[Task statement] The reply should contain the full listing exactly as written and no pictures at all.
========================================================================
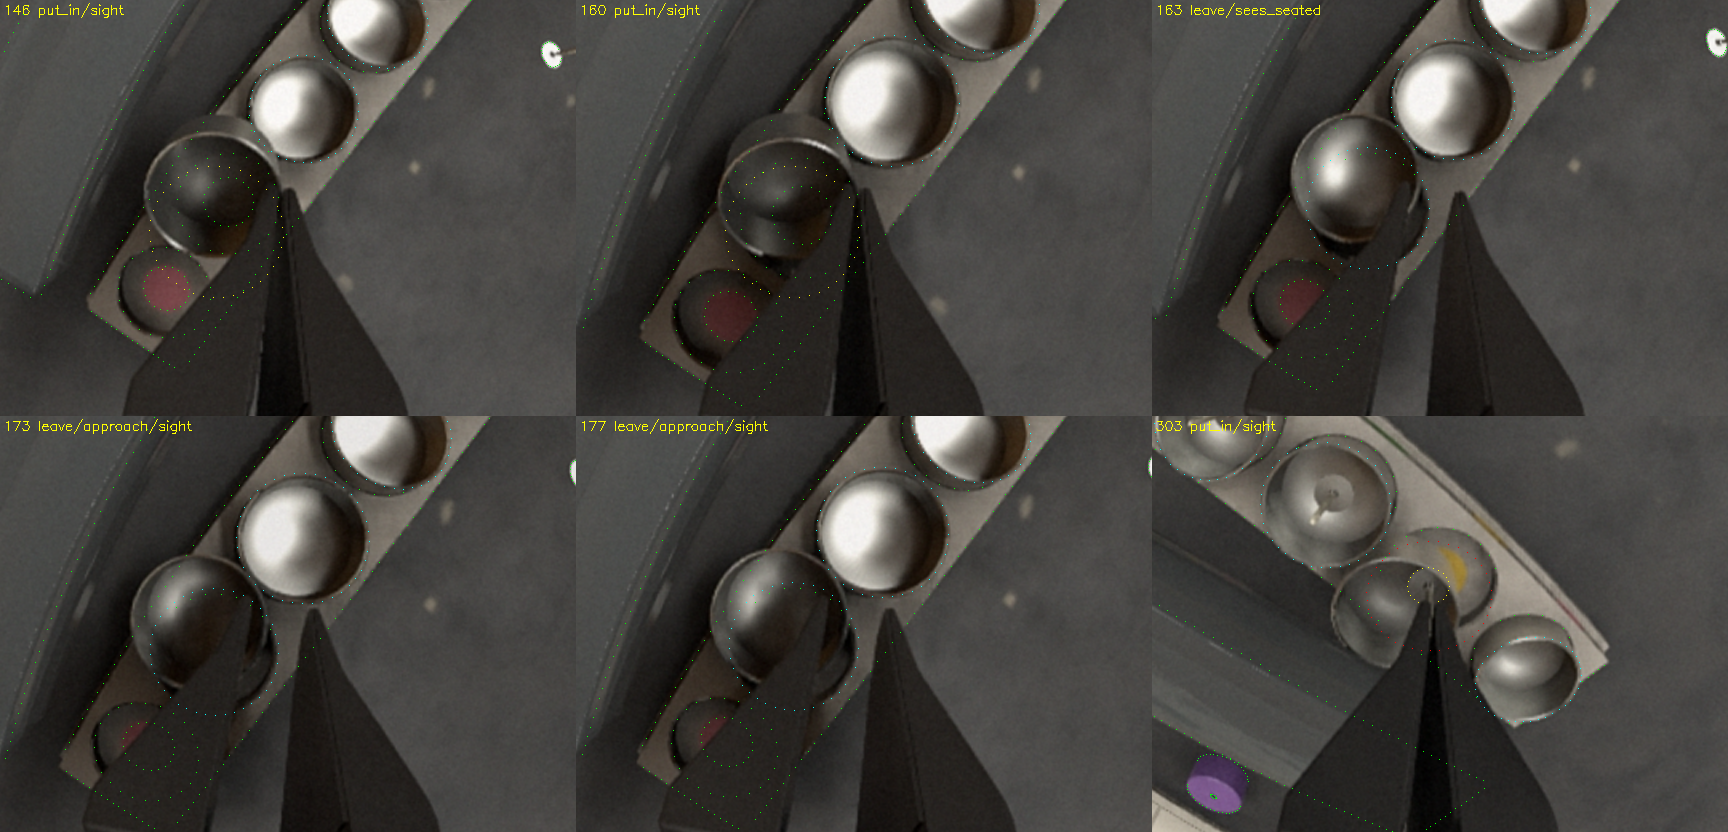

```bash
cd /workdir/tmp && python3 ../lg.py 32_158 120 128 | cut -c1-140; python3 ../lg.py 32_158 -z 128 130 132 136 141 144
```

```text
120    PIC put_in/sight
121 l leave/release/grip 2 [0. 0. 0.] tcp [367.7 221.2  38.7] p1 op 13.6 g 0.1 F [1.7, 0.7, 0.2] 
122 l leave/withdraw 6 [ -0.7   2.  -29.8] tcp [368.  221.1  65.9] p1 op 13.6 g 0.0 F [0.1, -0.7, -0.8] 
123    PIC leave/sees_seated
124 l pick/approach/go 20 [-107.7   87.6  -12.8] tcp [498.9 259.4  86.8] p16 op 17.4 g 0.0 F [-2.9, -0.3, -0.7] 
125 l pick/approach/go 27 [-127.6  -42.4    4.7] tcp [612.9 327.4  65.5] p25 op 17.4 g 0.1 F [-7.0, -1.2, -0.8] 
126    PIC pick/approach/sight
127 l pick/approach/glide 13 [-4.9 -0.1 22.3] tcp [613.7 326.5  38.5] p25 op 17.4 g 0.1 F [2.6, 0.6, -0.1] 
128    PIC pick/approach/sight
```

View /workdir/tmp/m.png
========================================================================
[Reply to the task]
```bash
cd /workdir/tmp && python3 ../lg.py 32_158 120 128 | cut -c1-140; python3 ../lg.py 32_158 -z 128 130 132 136 141 144
```

```text
120    PIC put_in/sight
121 l leave/release/grip 2 [0. 0. 0.] tcp [367.7 221.2  38.7] p1 op 13.6 g 0.1 F [1.7, 0.7, 0.2] 
122 l leave/withdraw 6 [ -0.7   2.  -29.8] tcp [368.  221.1  65.9] p1 op 13.6 g 0.0 F [0.1, -0.7, -0.8] 
123    PIC leave/sees_seated
124 l pick/approach/go 20 [-107.7   87.6  -12.8] tcp [498.9 259.4  86.8] p16 op 17.4 g 0.0 F [-2.9, -0.3, -0.7] 
125 l pick/approach/go 27 [-127.6  -42.4    4.7] tcp [612.9 327.4  65.5] p25 op 17.4 g 0.1 F [-7.0, -1.2, -0.8] 
126    PIC pick/approach/sight
127 l pick/approach/glide 13 [-4.9 -0.1 22.3] tcp [613.7 326.5  38.5] p25 op 17.4 g 0.1 F [2.6, 0.6, -0.1] 
128    PIC pick/approach/sight
```

View /workdir/tmp/m.png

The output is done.